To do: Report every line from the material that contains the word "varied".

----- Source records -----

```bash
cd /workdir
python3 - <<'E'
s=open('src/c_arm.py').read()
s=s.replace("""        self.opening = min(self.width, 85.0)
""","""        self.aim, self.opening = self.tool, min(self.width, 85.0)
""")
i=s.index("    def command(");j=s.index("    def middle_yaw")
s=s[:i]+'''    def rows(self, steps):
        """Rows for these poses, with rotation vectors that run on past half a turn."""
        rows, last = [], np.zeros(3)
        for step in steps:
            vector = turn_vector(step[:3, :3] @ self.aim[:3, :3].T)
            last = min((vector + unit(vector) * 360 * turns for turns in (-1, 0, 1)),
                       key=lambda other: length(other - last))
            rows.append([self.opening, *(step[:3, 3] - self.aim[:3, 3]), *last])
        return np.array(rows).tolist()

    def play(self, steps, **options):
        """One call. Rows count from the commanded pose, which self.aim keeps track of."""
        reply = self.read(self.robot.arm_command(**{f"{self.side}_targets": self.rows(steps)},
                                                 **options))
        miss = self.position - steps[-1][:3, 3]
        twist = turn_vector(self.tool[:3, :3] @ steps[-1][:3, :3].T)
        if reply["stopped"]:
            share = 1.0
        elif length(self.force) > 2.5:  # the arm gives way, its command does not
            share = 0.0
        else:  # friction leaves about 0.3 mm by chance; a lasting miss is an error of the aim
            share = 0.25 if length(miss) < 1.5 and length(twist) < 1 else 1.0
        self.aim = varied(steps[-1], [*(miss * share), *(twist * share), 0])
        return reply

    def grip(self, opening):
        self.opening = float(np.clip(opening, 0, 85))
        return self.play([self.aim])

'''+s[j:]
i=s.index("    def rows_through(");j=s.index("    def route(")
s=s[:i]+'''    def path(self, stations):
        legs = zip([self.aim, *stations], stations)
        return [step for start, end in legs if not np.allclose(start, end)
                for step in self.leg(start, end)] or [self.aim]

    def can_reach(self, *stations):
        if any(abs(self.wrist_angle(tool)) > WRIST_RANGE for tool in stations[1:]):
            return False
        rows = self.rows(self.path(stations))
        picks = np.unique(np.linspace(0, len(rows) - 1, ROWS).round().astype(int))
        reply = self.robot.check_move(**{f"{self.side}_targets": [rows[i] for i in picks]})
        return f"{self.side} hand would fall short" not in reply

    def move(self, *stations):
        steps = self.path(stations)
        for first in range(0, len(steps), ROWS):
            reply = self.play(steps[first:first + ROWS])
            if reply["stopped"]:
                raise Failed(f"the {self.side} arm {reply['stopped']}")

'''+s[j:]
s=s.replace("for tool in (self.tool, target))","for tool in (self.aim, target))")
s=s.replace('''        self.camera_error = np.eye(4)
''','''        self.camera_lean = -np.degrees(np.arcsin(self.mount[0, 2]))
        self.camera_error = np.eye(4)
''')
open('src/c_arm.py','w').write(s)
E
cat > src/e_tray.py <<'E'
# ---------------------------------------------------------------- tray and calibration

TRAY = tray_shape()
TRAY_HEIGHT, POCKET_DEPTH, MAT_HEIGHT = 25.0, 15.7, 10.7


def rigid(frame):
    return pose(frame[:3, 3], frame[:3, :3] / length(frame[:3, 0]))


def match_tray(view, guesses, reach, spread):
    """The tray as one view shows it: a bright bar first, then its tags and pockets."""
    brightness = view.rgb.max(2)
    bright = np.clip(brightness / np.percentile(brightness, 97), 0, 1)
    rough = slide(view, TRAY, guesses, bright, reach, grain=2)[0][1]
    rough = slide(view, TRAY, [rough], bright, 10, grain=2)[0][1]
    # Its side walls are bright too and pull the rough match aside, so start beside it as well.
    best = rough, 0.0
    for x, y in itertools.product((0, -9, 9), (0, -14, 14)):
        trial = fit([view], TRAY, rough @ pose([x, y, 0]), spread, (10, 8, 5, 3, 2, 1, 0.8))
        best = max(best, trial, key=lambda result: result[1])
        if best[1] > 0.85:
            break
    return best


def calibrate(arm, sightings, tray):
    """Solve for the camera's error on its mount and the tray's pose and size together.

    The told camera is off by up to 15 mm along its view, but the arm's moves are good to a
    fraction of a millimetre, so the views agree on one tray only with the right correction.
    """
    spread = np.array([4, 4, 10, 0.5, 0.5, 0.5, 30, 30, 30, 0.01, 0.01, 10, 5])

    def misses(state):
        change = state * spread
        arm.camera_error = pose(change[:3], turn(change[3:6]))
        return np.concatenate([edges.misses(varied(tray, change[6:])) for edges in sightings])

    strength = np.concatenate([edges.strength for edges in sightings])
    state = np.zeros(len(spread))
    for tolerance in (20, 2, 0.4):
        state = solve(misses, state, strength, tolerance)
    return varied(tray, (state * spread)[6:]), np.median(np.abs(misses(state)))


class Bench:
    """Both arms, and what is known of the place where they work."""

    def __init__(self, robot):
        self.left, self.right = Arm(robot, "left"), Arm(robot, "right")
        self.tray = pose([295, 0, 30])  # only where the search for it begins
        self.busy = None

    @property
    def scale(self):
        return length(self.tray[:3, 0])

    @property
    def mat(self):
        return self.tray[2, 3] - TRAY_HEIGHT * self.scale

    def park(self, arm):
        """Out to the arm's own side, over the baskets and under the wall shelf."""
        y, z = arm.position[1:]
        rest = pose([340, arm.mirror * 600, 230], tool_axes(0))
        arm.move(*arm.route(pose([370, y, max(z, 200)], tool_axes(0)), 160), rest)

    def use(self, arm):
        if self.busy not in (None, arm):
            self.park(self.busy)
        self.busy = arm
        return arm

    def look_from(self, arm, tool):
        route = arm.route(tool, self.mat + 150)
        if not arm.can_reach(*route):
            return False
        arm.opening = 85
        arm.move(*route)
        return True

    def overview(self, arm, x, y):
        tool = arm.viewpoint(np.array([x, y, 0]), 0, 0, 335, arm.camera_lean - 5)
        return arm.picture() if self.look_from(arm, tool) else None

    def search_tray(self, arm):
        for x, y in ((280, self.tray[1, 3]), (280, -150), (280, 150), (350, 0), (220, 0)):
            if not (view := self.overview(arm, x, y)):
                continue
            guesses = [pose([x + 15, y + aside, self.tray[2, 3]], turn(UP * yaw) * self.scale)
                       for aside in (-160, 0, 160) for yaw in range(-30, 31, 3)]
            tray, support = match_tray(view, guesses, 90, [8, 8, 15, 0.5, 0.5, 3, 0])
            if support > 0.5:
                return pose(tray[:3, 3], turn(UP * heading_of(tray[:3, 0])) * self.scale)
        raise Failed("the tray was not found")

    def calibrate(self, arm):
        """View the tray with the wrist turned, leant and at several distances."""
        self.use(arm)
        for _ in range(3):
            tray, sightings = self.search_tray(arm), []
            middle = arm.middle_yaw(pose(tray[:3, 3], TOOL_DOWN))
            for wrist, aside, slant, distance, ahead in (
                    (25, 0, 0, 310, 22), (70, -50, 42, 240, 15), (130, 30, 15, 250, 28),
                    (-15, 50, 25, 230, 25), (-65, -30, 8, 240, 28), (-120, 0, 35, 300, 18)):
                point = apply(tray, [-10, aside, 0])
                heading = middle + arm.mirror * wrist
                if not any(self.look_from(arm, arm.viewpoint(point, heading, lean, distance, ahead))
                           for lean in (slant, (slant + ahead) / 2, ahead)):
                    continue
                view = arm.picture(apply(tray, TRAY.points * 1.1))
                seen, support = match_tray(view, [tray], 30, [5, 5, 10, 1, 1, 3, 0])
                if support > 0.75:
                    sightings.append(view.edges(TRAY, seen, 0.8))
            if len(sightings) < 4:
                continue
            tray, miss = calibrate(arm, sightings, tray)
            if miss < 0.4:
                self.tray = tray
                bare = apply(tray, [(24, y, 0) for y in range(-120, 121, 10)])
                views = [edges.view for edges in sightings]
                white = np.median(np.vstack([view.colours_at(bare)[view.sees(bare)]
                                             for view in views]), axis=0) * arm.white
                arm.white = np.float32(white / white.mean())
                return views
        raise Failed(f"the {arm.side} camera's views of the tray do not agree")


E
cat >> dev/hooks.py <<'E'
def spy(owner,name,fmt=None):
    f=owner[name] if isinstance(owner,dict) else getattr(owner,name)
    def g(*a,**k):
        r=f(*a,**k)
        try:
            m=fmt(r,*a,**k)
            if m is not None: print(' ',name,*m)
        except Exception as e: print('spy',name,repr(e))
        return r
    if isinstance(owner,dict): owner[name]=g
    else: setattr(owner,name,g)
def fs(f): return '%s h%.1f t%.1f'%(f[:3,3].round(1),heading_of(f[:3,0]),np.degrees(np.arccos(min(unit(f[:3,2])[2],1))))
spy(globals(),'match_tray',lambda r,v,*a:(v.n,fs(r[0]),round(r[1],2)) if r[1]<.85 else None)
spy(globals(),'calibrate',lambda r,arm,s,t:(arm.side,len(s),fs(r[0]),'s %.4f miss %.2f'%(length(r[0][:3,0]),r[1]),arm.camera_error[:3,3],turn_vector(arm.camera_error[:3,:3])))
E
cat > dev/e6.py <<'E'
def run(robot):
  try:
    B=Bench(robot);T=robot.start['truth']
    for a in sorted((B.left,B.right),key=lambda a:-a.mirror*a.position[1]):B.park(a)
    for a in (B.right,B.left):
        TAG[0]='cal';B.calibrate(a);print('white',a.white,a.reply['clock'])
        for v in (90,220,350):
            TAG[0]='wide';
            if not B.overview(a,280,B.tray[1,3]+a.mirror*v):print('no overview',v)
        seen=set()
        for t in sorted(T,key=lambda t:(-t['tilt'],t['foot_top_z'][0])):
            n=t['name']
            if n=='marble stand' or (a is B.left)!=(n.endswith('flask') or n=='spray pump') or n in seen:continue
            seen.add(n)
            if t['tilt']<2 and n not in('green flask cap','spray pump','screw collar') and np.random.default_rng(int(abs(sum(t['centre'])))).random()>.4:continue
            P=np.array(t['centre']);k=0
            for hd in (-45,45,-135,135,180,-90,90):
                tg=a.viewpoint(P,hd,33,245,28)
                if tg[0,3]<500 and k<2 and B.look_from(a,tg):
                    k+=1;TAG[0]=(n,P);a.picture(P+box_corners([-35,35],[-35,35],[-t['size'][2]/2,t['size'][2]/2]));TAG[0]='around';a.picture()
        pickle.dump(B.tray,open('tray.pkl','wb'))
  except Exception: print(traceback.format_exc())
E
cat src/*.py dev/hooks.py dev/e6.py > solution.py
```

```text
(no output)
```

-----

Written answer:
        self.aim = varied(steps[-1], [*(miss * share), *(twist * share), 0])
        return np.concatenate([edges.misses(varied(tray, change[6:])) for edges in sightings])
    return varied(tray, (state * spread)[6:]), np.median(np.abs(misses(state)))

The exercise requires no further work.